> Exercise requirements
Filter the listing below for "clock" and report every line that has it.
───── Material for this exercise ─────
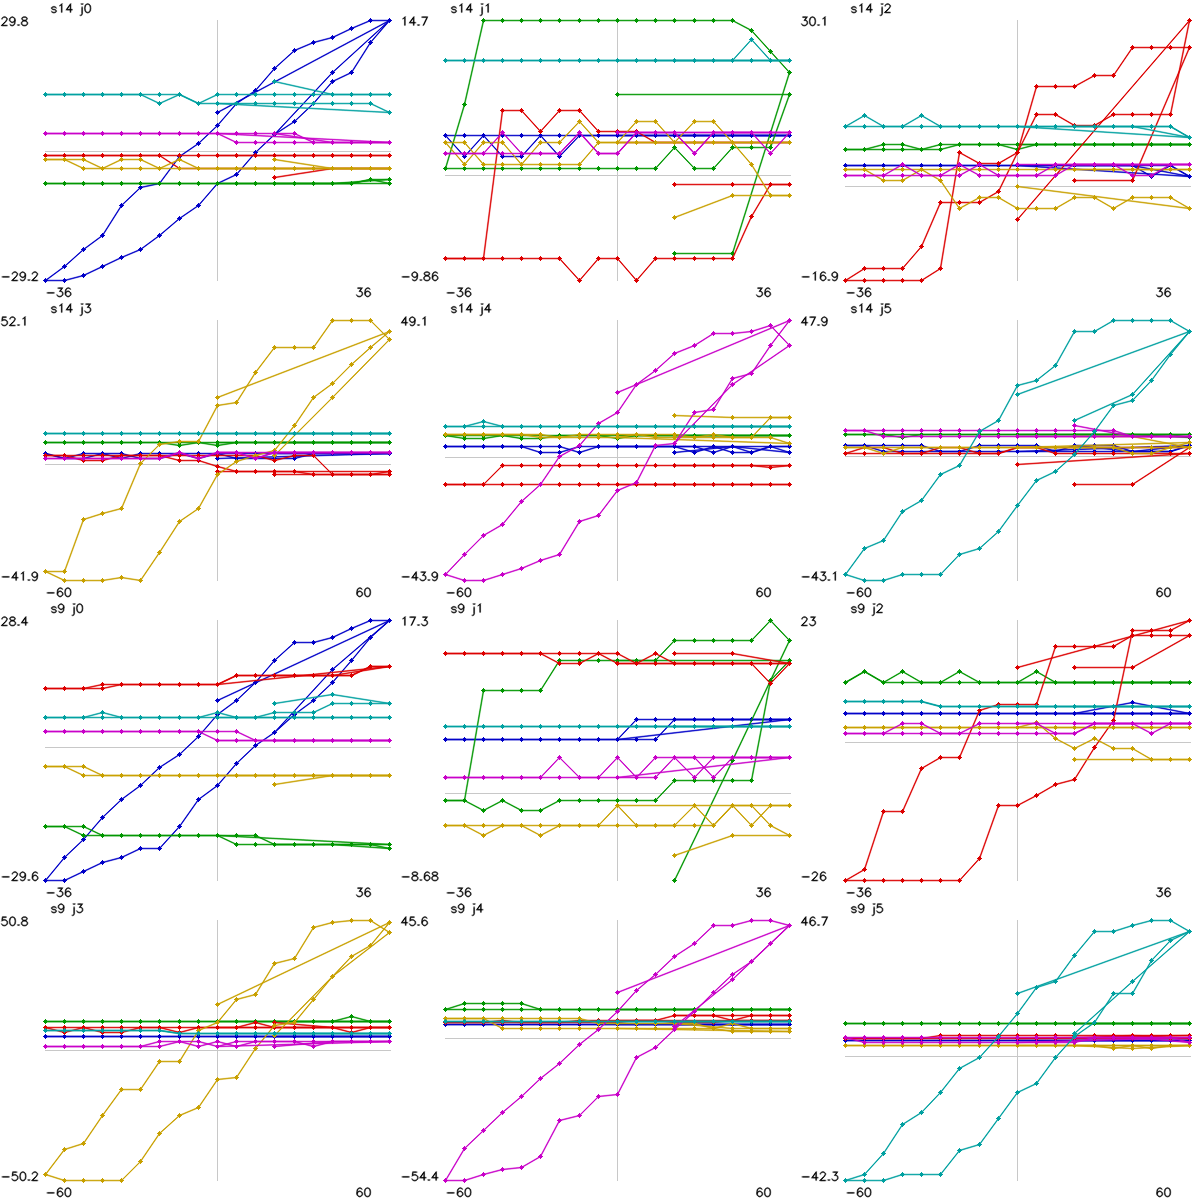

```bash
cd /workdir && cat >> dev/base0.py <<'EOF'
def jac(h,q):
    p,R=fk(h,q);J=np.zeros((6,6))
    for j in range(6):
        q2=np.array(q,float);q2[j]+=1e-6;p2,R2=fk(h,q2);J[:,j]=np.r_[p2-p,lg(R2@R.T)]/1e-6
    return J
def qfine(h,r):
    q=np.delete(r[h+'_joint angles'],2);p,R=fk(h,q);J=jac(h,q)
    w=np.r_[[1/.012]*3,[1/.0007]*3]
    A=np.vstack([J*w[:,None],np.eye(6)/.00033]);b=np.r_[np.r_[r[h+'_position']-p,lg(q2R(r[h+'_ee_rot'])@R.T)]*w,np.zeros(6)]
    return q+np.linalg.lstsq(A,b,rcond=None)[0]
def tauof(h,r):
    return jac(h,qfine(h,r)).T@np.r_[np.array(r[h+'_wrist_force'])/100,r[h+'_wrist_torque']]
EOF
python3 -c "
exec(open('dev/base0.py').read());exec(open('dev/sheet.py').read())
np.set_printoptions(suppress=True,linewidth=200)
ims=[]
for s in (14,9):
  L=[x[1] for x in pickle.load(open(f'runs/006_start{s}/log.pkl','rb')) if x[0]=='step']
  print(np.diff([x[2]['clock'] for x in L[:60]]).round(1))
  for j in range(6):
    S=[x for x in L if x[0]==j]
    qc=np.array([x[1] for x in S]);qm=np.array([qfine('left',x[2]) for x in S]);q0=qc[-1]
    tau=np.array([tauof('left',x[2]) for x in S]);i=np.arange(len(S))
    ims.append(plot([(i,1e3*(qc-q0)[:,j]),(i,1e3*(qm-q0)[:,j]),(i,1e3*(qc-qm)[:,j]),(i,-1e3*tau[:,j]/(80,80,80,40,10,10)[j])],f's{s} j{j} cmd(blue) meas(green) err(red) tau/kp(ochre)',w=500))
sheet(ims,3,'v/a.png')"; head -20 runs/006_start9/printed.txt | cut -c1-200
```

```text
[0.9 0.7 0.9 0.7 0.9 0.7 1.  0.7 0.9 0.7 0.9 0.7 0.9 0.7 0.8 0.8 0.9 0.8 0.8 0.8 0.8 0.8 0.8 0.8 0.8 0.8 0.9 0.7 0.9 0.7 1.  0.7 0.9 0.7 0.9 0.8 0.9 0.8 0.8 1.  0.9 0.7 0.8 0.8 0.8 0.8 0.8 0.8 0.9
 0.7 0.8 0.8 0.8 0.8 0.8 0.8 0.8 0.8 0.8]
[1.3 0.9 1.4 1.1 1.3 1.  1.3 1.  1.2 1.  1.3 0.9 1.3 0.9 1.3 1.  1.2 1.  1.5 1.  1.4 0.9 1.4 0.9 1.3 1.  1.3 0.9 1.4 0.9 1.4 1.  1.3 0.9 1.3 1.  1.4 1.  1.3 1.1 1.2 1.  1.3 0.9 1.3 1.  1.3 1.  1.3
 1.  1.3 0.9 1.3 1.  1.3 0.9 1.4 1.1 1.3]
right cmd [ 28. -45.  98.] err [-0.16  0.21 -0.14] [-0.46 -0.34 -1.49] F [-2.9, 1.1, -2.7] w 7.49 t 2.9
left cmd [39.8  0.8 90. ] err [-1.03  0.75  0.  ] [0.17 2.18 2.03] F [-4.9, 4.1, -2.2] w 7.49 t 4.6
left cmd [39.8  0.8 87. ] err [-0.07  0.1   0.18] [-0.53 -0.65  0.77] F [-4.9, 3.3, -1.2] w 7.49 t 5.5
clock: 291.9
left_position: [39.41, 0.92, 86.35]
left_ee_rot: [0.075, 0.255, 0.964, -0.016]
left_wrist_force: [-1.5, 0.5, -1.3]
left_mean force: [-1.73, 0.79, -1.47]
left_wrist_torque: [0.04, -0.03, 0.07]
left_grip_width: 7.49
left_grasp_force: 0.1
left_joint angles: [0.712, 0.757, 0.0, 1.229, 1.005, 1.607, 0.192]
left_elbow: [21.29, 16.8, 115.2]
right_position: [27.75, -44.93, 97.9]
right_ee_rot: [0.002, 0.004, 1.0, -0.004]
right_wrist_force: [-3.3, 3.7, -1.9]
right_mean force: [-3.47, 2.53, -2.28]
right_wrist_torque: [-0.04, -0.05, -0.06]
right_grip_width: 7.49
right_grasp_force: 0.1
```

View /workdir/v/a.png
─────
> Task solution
  print(np.diff([x[2]['clock'] for x in L[:60]]).round(1))
clock: 291.9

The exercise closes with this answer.